This dark cloud of doubt is still invisible to the major media, however,
and currently Robert Gallo is riding high, well above the controversy.
Having won worldwide renown, and convincing most of the world that HIV
causes AIDS, Gallo is now a globe-trotter, in foreign capitals as often
as in his office at the National Institutes of Health (NIH) , where he
directs a lab budgeted at nearly $1 million a month.
Gallo's celebrity was given another boost last November, when he joined
the illustrious ranks of those who have given the Bampton lectures at Columbia
University. Among those in the audience, however, were a sprinkling of
skeptics. For whether HIV does in fact cause AIDS is, as readers of this
column know, still a matter of doubt to several distinguished scientists.
The sharpest critic among them is Dr. Peter H. Duesberg, a professor
at the University of California at Berkeley and one-time colleague and
drinking buddy of Gallo. Duesberg has spent nearly two years resolutely
picking apart the theory on which Gallo's fame and fortune rest - that
the so-called "deadly AIDS virus," HIV causes AIDS. HIV is currently
the focus of 2.5 billion federal dollars each year, but Duesberg insists
it is a harmless microbe, and that the causes of AIDS are probably drugs
and diseases overload.
Duesberg is a pioneer in the field of retroviruses, of which HIV is
one. He argues that HIV is a very poor candidate for causing AIDS, which
is characterized by loss of the all-important T-cells of the immune system.

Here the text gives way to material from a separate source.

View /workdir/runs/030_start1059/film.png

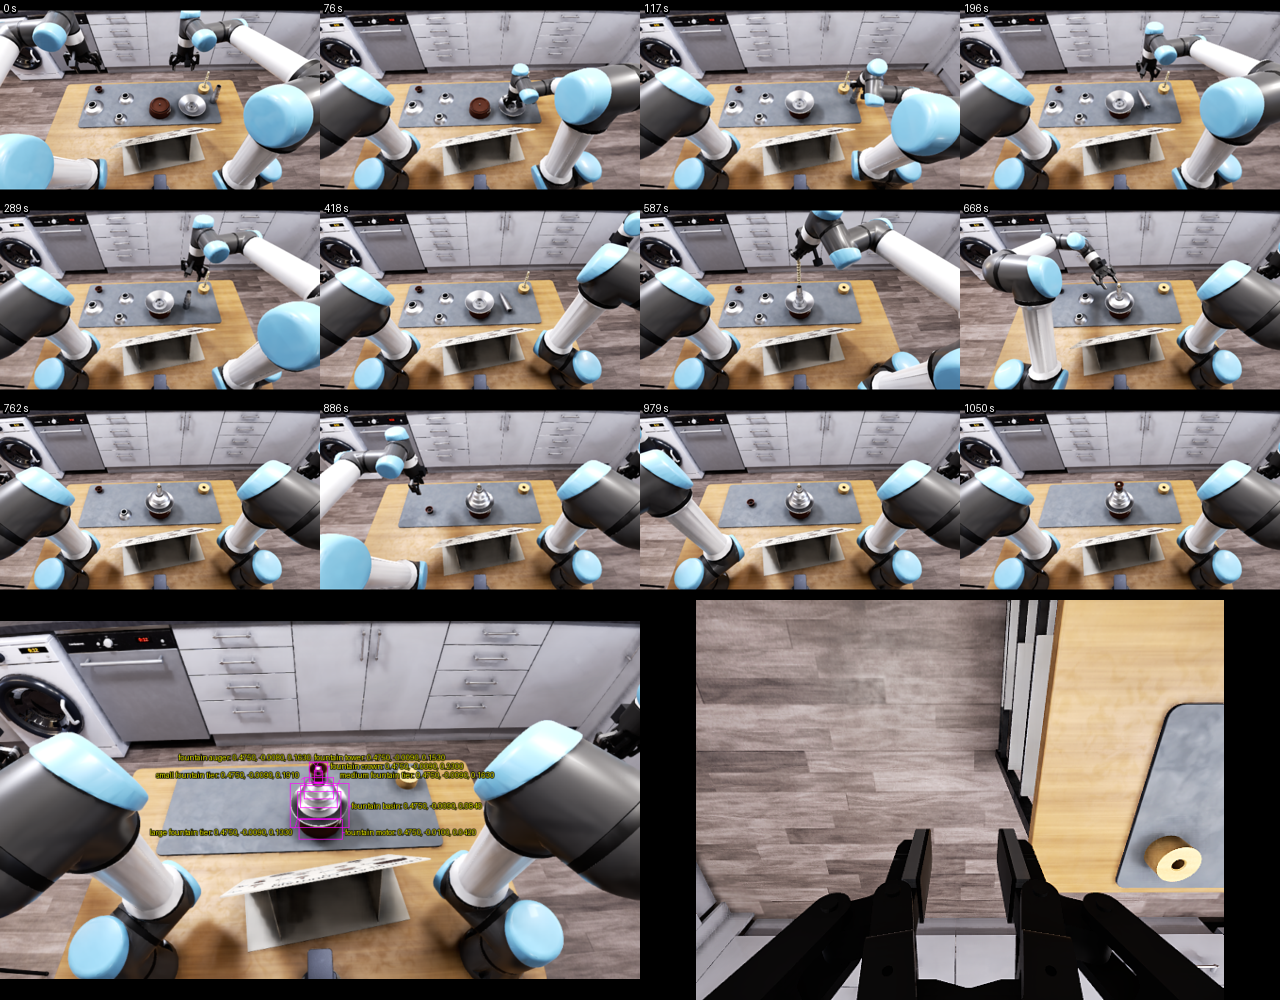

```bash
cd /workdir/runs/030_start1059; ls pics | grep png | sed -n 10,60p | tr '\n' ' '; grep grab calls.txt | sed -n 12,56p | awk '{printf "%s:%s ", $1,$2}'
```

He points out that after initial infection with HIV, the virus is never
measured in quantity, even when the patient develops full-blown AIDS years
later and dies. (The AIDS test doesn't detect the virus itself but its
antibodies, the immune system's foot soldiers against disease.) HIV infects
se few T-cells that even if it killed them directly as fast as it infected
them, no more would be lost per day than in a drop of blood from a shaving
nick, and the body would easily replace them. In essence, there is nothing
in the behavior of the virus that could possibly account for the disease,
according to Duesberg.
Though his first long article two years ago in Cancer Research,
a leading science journal, was virtually ignored by the scientific community,
Duesberg has withstood scorn to press his case. In January '88, he introduced
it to the public at large in SPIN. Last July, both sides battled it out
in the pages of the prestigious journal Science. Unreported in the mainstream
media, the clash left one thing clear: the debate on HIV remains open.
Too many of Duesberg's questions remained unanswered. Duesberg has since
followed up with a very compete article for the Proceedings of the
National Academy of Sciences, of which Duesberg is a member. Before it
was accepted, however, his paper ran the gauntlet of an unprecedented battery
of hostile reviewers called in by the editor, all of whose objections Duesberg
was able to satisfy. Duesberg says he is now "absolutely certain"
he is right.
Gallo's six hours of Bampton lectures were in large part a reply to
Duesberg - the first he has given in public. But he refused to stay to
answer follow-up questions at the end of the final evening's lecture, although
he had promised to do so.
SPIN arranged to talk with Gallo later that evening. To our surprise,
it was a long, frank and fascinating conversation. Gallo allowed us to
challenge him directly on any point, readily admitting he didn't know the
answer to some questions. The shocker came when Gallo outlined how his
ideas on the deadliness of the virus have changed over the past year. What
he said should encourage HIV-positive people who are otherwise without
AIDS symptoms.
SPIN: What do you think now of Duesberg's criticism of the theory that
HIV causes AIDS?
Gallo: There is no organized body of science that thinks it is anything
but comedy with Peter right now. That's the fact. Why does the Institute
of Medicine, WHO (World health Organization), CDC (Centers for Disease
Control), National Academy of Sciences, NIH, Pasteur Institute and the
whole body of science 100 percent agree that HIV is the cause of AIDS?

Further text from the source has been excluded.